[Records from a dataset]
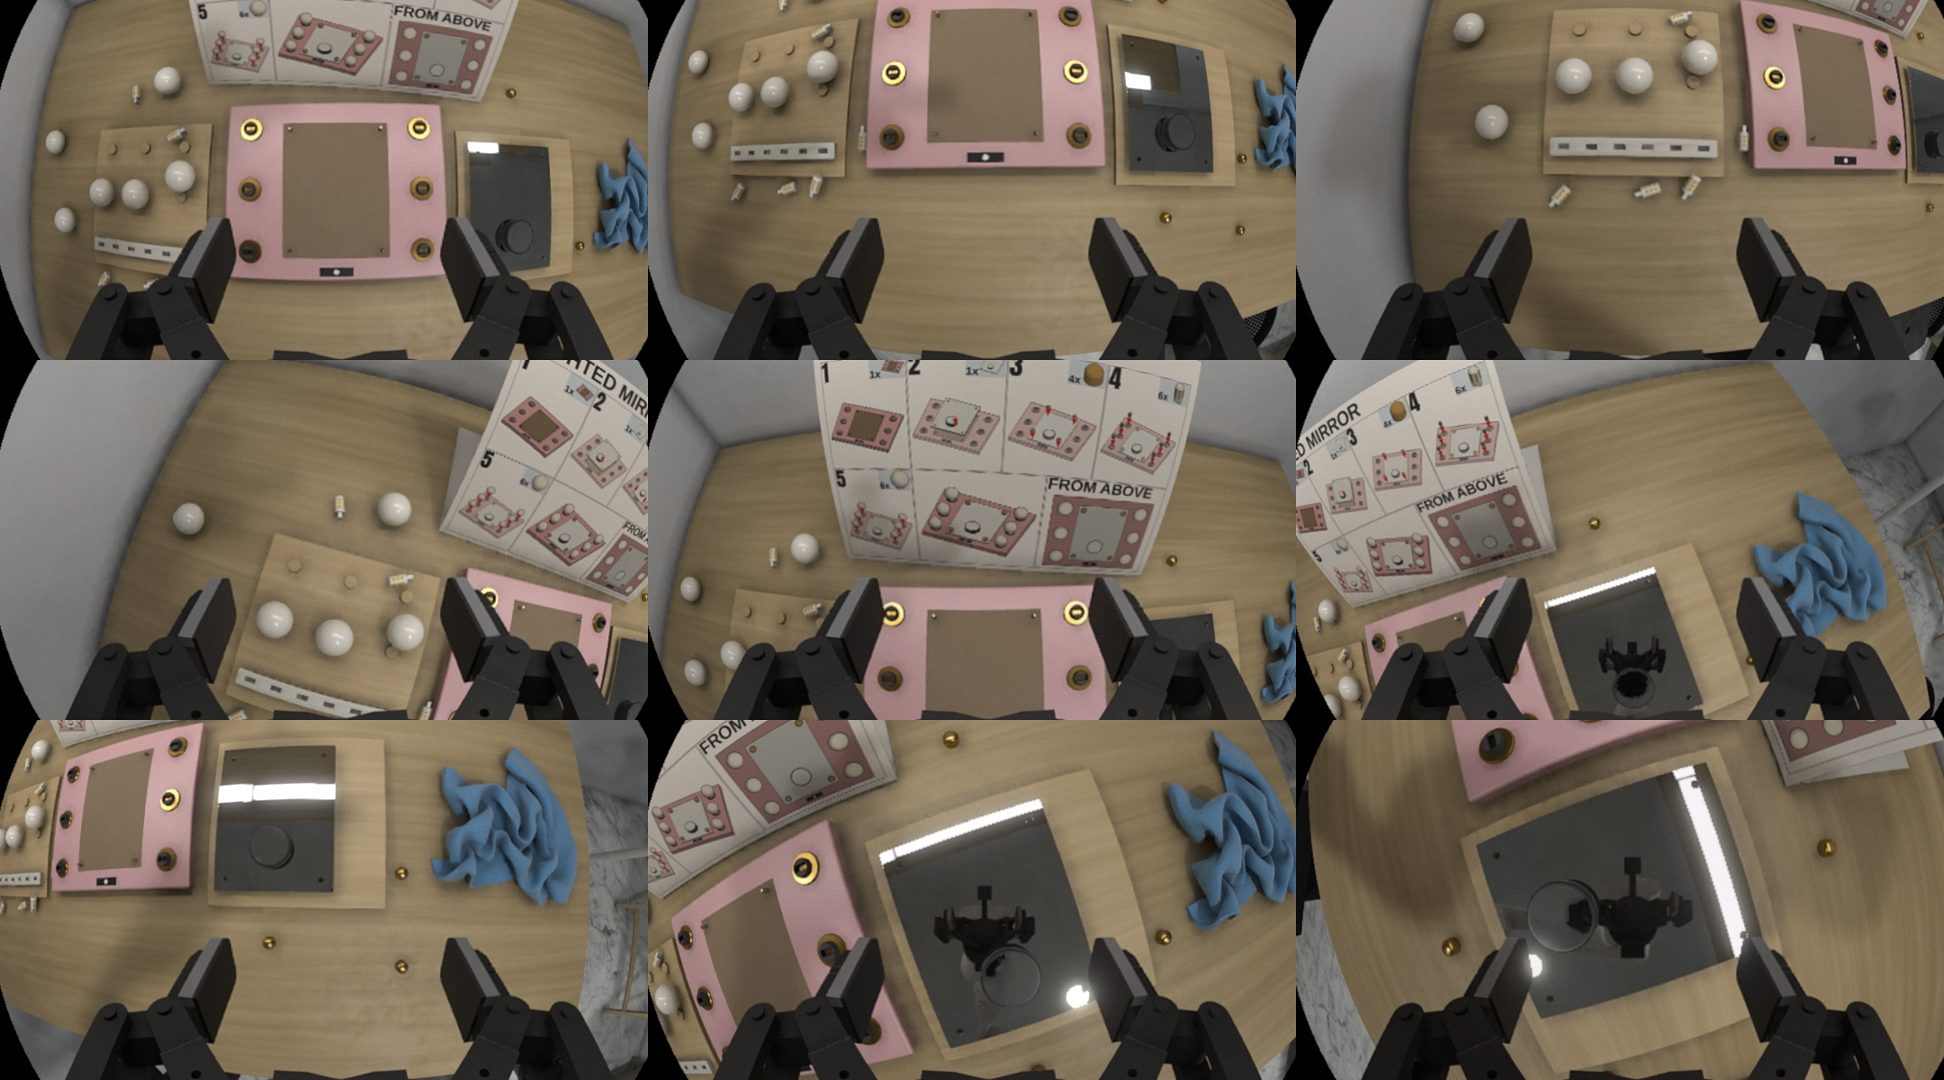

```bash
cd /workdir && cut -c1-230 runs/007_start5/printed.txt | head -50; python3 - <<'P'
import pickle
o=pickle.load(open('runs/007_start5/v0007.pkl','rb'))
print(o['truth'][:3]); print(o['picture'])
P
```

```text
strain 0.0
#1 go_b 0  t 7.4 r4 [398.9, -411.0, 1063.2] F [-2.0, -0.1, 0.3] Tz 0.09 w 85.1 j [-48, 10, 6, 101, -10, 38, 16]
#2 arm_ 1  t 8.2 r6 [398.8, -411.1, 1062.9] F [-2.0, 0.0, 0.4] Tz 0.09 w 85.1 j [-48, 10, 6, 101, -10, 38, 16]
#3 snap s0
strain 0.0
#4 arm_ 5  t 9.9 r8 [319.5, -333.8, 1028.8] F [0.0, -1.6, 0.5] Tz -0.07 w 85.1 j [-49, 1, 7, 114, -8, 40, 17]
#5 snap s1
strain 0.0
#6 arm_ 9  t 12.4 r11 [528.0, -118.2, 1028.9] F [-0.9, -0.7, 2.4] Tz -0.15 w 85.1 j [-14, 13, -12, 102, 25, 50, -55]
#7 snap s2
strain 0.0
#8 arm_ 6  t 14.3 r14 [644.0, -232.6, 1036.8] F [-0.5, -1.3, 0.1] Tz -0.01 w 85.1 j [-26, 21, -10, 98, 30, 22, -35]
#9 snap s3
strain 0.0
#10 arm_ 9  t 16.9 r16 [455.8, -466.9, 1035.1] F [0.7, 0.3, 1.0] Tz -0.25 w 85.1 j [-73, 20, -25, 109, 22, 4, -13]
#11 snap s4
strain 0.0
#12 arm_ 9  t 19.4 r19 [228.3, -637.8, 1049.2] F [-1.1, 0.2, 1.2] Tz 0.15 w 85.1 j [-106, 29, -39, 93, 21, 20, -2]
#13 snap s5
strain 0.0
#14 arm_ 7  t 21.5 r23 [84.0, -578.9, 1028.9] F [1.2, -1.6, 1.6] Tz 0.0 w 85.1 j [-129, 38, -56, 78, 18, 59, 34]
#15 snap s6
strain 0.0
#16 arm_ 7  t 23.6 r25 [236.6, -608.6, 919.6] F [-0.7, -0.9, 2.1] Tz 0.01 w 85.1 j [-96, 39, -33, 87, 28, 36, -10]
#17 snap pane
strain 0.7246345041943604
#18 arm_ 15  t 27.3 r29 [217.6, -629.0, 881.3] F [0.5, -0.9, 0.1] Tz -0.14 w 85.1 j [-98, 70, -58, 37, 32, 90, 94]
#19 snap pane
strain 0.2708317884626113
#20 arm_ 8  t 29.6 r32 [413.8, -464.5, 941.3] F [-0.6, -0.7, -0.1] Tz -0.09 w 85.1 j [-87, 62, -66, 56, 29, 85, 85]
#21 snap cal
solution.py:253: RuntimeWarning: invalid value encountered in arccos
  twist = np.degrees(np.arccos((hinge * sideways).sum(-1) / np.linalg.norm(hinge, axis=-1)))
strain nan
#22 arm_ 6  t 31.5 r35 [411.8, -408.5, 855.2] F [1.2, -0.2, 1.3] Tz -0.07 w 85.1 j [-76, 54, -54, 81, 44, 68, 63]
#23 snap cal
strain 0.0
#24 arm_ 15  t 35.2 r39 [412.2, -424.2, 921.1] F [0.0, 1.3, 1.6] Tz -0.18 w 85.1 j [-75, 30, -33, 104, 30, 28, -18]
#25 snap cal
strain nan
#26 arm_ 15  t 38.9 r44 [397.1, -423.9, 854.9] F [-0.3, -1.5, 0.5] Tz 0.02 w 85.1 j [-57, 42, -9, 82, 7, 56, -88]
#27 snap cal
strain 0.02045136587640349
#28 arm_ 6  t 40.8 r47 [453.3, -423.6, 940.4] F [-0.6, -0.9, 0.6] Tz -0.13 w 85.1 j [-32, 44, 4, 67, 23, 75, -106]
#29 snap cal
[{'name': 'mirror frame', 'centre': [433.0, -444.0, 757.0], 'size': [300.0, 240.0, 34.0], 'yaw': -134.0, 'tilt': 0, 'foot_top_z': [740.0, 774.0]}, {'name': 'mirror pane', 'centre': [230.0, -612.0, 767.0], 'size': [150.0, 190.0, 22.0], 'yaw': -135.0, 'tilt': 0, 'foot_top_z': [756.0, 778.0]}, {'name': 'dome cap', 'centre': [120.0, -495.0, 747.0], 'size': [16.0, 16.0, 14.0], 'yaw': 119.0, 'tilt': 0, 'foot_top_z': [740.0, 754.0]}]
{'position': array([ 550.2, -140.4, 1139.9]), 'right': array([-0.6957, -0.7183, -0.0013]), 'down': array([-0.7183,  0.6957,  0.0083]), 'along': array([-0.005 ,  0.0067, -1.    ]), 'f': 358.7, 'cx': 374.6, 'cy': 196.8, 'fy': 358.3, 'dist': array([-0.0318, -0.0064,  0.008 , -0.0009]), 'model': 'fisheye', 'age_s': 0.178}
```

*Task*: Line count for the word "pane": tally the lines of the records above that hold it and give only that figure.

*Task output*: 3